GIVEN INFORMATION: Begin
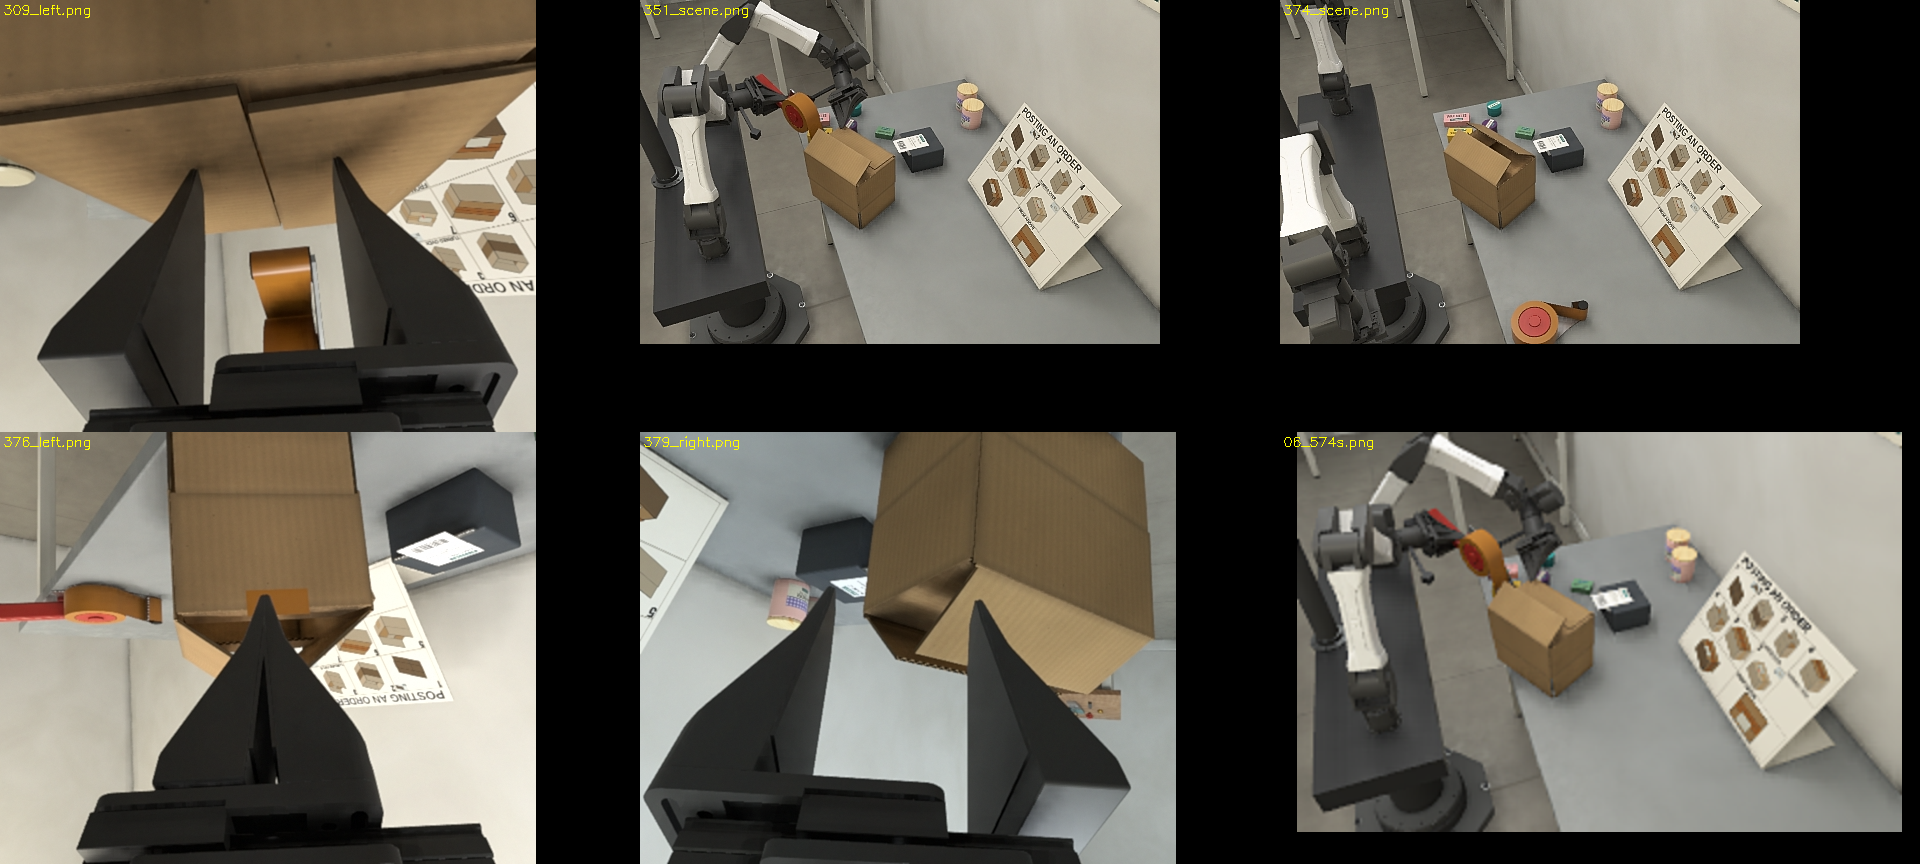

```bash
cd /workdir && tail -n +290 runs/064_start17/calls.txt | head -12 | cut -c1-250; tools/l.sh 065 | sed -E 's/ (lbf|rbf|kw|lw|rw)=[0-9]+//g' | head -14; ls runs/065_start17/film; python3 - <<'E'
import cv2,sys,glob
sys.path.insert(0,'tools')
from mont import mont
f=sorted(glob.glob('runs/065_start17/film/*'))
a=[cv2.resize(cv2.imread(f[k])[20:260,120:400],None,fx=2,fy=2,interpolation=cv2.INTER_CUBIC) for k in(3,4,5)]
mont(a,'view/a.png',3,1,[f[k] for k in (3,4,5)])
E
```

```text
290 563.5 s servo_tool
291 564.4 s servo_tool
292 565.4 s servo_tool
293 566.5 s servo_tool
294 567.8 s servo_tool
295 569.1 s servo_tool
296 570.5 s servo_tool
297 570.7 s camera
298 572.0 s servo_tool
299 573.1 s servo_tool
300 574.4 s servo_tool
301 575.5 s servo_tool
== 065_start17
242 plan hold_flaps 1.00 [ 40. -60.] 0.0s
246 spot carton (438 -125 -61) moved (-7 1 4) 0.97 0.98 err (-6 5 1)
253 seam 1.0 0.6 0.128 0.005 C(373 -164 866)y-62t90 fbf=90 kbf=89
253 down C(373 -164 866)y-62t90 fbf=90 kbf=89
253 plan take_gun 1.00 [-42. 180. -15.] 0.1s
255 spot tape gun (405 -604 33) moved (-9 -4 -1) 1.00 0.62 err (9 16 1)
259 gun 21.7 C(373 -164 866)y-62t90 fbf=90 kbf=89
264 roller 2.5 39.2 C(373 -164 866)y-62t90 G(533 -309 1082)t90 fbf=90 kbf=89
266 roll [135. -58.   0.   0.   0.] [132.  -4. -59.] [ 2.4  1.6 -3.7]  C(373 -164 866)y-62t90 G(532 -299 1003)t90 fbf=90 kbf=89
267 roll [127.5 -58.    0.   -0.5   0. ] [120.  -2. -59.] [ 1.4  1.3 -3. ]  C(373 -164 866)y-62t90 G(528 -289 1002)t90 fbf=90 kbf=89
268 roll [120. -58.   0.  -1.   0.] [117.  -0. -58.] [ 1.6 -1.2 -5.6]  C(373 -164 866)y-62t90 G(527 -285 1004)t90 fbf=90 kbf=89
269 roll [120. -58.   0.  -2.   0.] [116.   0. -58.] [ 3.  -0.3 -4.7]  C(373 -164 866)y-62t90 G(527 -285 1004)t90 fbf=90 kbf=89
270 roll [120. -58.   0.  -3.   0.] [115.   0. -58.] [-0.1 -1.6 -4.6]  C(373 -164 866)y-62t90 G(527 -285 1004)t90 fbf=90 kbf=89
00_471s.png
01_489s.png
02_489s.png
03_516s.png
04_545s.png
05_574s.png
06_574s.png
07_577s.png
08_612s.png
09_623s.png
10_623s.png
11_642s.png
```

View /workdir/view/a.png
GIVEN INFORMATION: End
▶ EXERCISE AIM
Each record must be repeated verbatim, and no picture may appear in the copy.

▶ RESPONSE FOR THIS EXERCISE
```bash
cd /workdir && tail -n +290 runs/064_start17/calls.txt | head -12 | cut -c1-250; tools/l.sh 065 | sed -E 's/ (lbf|rbf|kw|lw|rw)=[0-9]+//g' | head -14; ls runs/065_start17/film; python3 - <<'E'
import cv2,sys,glob
sys.path.insert(0,'tools')
from mont import mont
f=sorted(glob.glob('runs/065_start17/film/*'))
a=[cv2.resize(cv2.imread(f[k])[20:260,120:400],None,fx=2,fy=2,interpolation=cv2.INTER_CUBIC) for k in(3,4,5)]
mont(a,'view/a.png',3,1,[f[k] for k in (3,4,5)])
E
```

```text
290 563.5 s servo_tool
291 564.4 s servo_tool
292 565.4 s servo_tool
293 566.5 s servo_tool
294 567.8 s servo_tool
295 569.1 s servo_tool
296 570.5 s servo_tool
297 570.7 s camera
298 572.0 s servo_tool
299 573.1 s servo_tool
300 574.4 s servo_tool
301 575.5 s servo_tool
== 065_start17
242 plan hold_flaps 1.00 [ 40. -60.] 0.0s
246 spot carton (438 -125 -61) moved (-7 1 4) 0.97 0.98 err (-6 5 1)
253 seam 1.0 0.6 0.128 0.005 C(373 -164 866)y-62t90 fbf=90 kbf=89
253 down C(373 -164 866)y-62t90 fbf=90 kbf=89
253 plan take_gun 1.00 [-42. 180. -15.] 0.1s
255 spot tape gun (405 -604 33) moved (-9 -4 -1) 1.00 0.62 err (9 16 1)
259 gun 21.7 C(373 -164 866)y-62t90 fbf=90 kbf=89
264 roller 2.5 39.2 C(373 -164 866)y-62t90 G(533 -309 1082)t90 fbf=90 kbf=89
266 roll [135. -58.   0.   0.   0.] [132.  -4. -59.] [ 2.4  1.6 -3.7]  C(373 -164 866)y-62t90 G(532 -299 1003)t90 fbf=90 kbf=89
267 roll [127.5 -58.    0.   -0.5   0. ] [120.  -2. -59.] [ 1.4  1.3 -3. ]  C(373 -164 866)y-62t90 G(528 -289 1002)t90 fbf=90 kbf=89
268 roll [120. -58.   0.  -1.   0.] [117.  -0. -58.] [ 1.6 -1.2 -5.6]  C(373 -164 866)y-62t90 G(527 -285 1004)t90 fbf=90 kbf=89
269 roll [120. -58.   0.  -2.   0.] [116.   0. -58.] [ 3.  -0.3 -4.7]  C(373 -164 866)y-62t90 G(527 -285 1004)t90 fbf=90 kbf=89
270 roll [120. -58.   0.  -3.   0.] [115.   0. -58.] [-0.1 -1.6 -4.6]  C(373 -164 866)y-62t90 G(527 -285 1004)t90 fbf=90 kbf=89
00_471s.png
01_489s.png
02_489s.png
03_516s.png
04_545s.png
05_574s.png
06_574s.png
07_577s.png
08_612s.png
09_623s.png
10_623s.png
11_642s.png
```

View /workdir/view/a.png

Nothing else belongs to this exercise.